If you're trying to market or improve a product, there's one secret weapon that often gets overlooked: the questions your customers are already asking.
By uncovering the most frequently asked questions (FAQs) about your product, you can eliminate confusion, address objections before they arise, and build trust through transparency. These questions often reveal what people really care about, and what might be holding them back from buying, using, or recommending your product.
Whether you're building a help center, crafting landing page copy, or training your chatbot’ this prompt will give you the insights you need to meet your audience where they are.
Here’s How to Use This Prompt Effectively
Be Specific: Clearly describe your product or service and your ideal customer persona. The more details you provide, the more targeted the questions will be.
Share Sources: If possible, include links to your product page, help center, customer reviews, or competitor FAQs for context.
Use the Output Across Channels: Add the resulting FAQs to your website, email sequences, chatbot scripts, sales decks, or even social media.
Keep Updating: Revisit this prompt regularly. As your product evolves or your audience grows, new questions will emerge.
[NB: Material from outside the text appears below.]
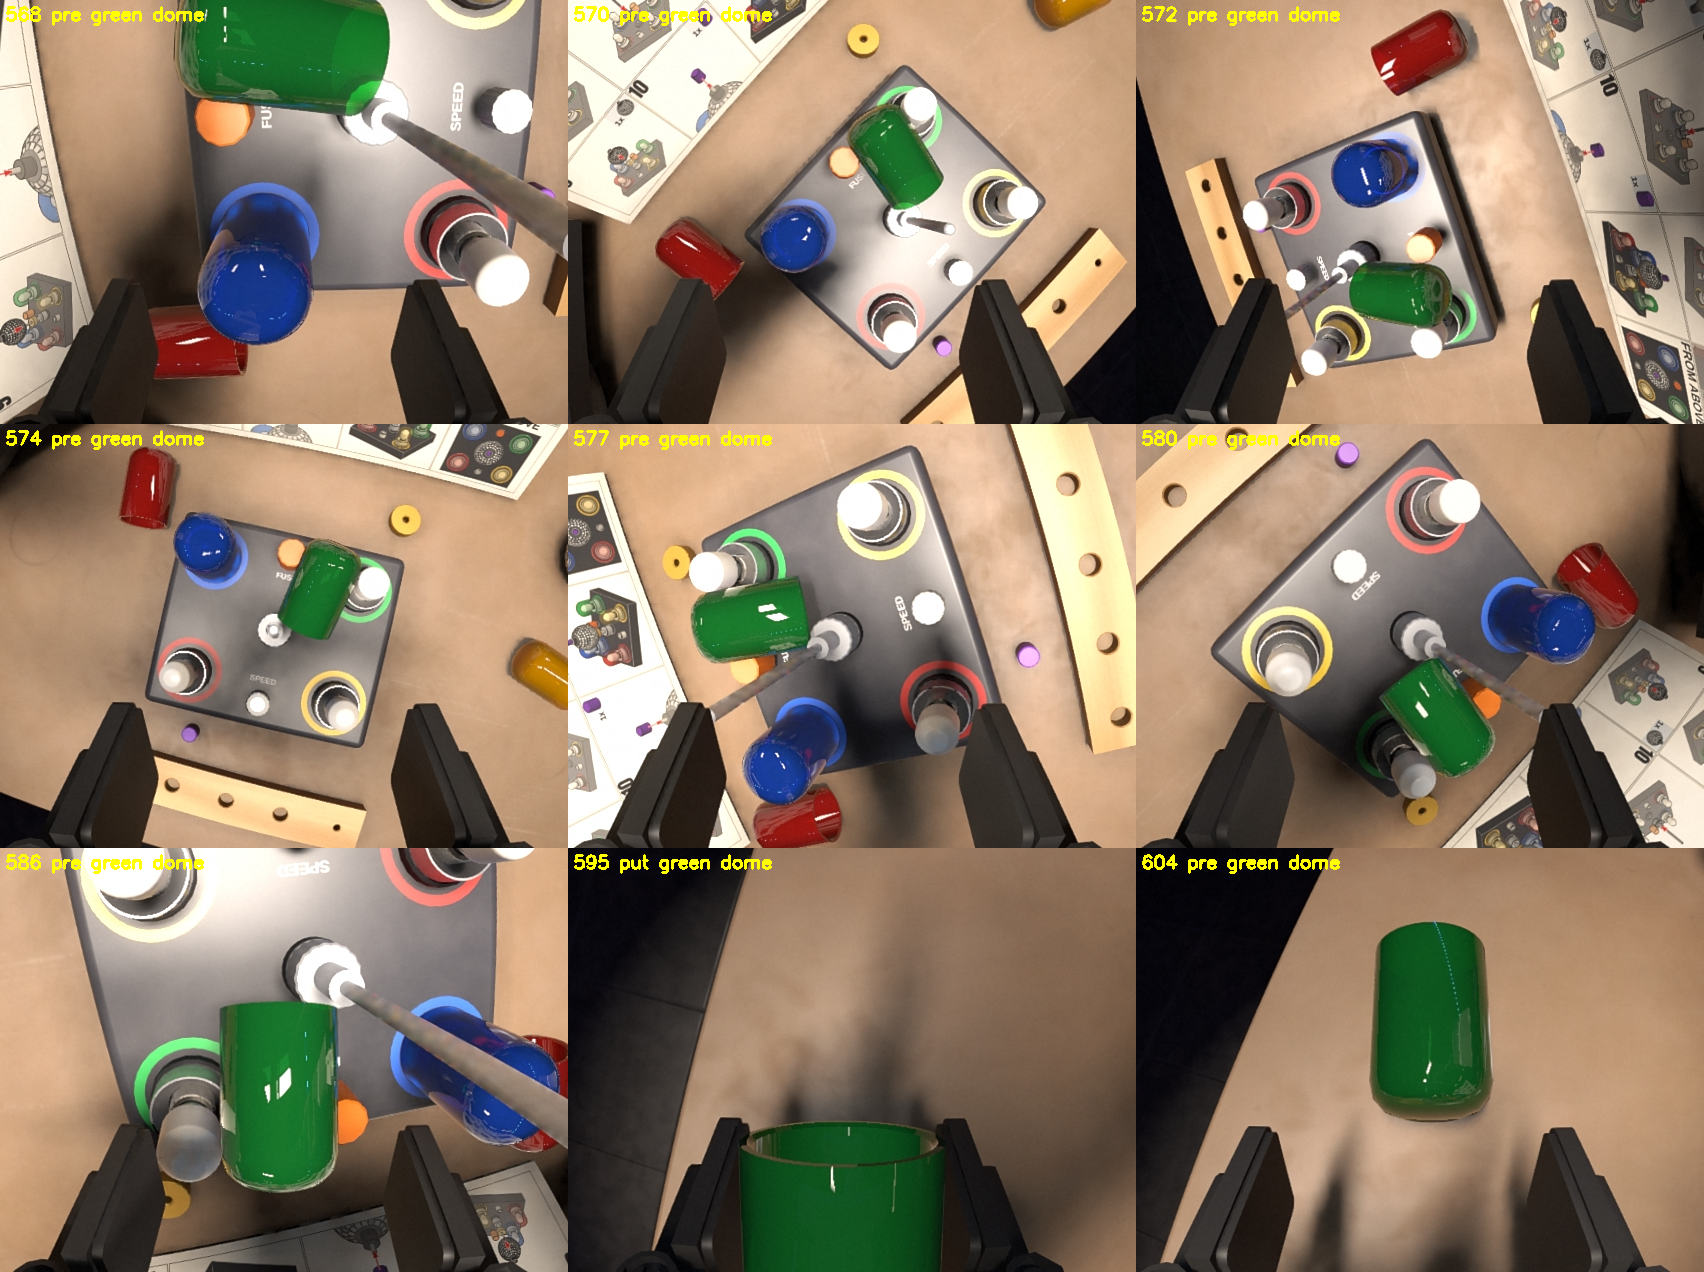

Turn FAQs Into Content: Each FAQ can be turned into a blog post, video, or support article—boosting SEO and saving your team time.
💡 Prompts to try:
You are a customer experience strategist. Your task is to identify the top 10 most frequently asked questions (FAQs) about the following product: [Insert product name, product description, and key features] The product is designed for [insert target audience: e.g., busy parents, small business owners, SaaS founders].
Use available product information, industry context, and common user behavior to anticipate what customers are likely to ask. For each question, provide:
-A concise, clear answer written in customer-friendly language
-A short note explaining why this question is important or frequently asked
-Include a brief explanation or suggested answer for each FAQ.
-Recommend where each FAQ could be used (e.g., landing page, onboarding email, chatbot, help center).
-If applicable, suggest links or references to existing support pages or product documentation that could answer each question in more depth.
Make sure the final list reflects a mix of pre-purchase concerns, usage questions, and troubleshooting or support topics. Prioritize clarity, empathy, and relevance.